Child programming volunteer/Visitor to homebound seniors
When you ask the Rev. Jim Ilten of Lombard when he retired, he has to smile. He retired as pastor of Lombard's St. John Lutheran Church in 1997. But then he worked for seven years as an interim pastor at churches in Waukegan, Bartlett and Burlington. In 2004 he was called back to be pastor emeritus at St. John and in that capacity, he ministered to 40 homebound seniors each month for eight years. Late last year, he retired again.
Now the 80-year-old only visits five homebound seniors each month -- as a volunteer -- because he trained six other volunteers from the church to take his place.
"As long as the Lord gives me breath, I will use my gifts to help other people," Ilten explained.

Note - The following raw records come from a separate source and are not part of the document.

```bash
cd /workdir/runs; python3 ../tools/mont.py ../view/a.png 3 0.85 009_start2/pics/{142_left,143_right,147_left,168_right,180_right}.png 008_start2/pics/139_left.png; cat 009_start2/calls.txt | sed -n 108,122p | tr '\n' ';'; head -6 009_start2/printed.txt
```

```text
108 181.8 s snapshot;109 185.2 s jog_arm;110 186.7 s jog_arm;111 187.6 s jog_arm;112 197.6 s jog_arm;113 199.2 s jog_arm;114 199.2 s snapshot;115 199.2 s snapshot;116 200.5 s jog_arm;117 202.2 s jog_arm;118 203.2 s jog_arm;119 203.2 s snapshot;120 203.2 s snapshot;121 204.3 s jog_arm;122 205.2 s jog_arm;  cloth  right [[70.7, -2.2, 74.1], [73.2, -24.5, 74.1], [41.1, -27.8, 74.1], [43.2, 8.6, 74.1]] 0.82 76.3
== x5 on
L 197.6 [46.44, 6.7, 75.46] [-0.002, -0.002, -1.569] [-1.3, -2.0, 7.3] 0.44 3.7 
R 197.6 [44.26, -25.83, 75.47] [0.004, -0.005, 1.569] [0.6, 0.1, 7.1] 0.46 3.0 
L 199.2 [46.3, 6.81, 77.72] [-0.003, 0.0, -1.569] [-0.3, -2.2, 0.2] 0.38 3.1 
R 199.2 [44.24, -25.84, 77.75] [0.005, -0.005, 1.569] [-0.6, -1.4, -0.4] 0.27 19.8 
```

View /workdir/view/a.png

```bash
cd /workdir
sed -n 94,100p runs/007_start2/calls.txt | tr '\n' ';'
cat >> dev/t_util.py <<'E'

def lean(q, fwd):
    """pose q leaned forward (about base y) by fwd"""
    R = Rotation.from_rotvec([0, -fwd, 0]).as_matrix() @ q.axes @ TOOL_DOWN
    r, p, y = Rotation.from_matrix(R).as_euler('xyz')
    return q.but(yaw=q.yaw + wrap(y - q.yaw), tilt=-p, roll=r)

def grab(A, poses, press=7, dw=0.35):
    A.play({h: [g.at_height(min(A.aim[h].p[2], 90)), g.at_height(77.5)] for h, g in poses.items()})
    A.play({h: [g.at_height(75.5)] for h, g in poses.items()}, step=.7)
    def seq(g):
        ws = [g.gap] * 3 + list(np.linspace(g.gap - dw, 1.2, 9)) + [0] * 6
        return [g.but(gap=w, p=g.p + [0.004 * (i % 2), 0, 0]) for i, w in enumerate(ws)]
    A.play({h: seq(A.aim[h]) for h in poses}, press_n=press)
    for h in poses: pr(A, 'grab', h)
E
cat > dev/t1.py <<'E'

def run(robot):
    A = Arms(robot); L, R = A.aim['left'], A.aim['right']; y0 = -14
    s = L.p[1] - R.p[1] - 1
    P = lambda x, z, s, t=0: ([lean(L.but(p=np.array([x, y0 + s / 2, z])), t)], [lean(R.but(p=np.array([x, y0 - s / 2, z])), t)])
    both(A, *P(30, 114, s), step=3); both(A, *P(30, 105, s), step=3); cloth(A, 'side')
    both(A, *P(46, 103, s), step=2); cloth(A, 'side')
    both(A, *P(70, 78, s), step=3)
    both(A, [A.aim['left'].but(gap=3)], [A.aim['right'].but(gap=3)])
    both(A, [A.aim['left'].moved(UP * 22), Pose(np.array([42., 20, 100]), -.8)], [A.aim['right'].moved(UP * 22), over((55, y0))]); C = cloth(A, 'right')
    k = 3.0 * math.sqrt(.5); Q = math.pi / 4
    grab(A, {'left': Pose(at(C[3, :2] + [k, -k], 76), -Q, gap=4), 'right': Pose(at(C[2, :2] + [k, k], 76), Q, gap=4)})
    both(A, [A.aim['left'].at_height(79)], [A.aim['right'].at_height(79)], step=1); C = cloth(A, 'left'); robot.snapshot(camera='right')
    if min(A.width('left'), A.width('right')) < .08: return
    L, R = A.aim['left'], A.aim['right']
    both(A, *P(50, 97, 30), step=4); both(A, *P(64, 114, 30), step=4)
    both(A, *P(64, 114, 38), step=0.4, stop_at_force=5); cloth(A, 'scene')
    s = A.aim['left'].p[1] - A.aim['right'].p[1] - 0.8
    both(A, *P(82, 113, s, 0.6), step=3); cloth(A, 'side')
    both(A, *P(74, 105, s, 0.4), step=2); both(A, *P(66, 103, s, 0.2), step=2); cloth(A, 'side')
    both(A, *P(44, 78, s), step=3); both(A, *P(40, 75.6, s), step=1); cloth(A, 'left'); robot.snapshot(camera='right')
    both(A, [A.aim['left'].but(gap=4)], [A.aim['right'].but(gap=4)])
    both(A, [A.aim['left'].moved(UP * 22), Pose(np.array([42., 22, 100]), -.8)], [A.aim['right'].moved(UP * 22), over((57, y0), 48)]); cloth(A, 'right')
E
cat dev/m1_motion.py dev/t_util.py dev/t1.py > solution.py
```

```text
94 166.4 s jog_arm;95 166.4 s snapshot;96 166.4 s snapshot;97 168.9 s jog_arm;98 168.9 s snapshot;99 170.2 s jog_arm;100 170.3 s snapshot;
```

That is why he maintains such an active and varied schedule. Much of his work continues to be with seniors. He conducts Lutheran worship services at five senior communities in Lombard, Clarendon Hills and nearby communities each week. He also visits his five remaining homebound seniors and plans social and volunteer activities for the St. John Lutheran Senior Ministry Action Team.
Ilten has also been a member of the Tri-Town YMCA board of directors since 1995, serving several terms as president. In his capacity as board member, he helps sell Christmas trees each December and volunteers in the after-school "Pull Your Own Weight" chin-up, strength-training program that the YMCA runs for third and fourth graders, in conjunction with Pleasant Hill School. He has also supervised games two or three times at the after school events sponsored by the "Healthy Lombard" initiative, of which the Tri-Town YMCA is a part.
"Project Tutor" at Schafer School is the latest beneficiary of Ilten's time. He works with first-graders at the school every Tuesday morning, helping them with their reading, math or whatever the teacher assigns.
"Since I usually work with seniors, the kids are a fun change. I really enjoy tutoring them and helping them become more healthy and active," Ilten explained.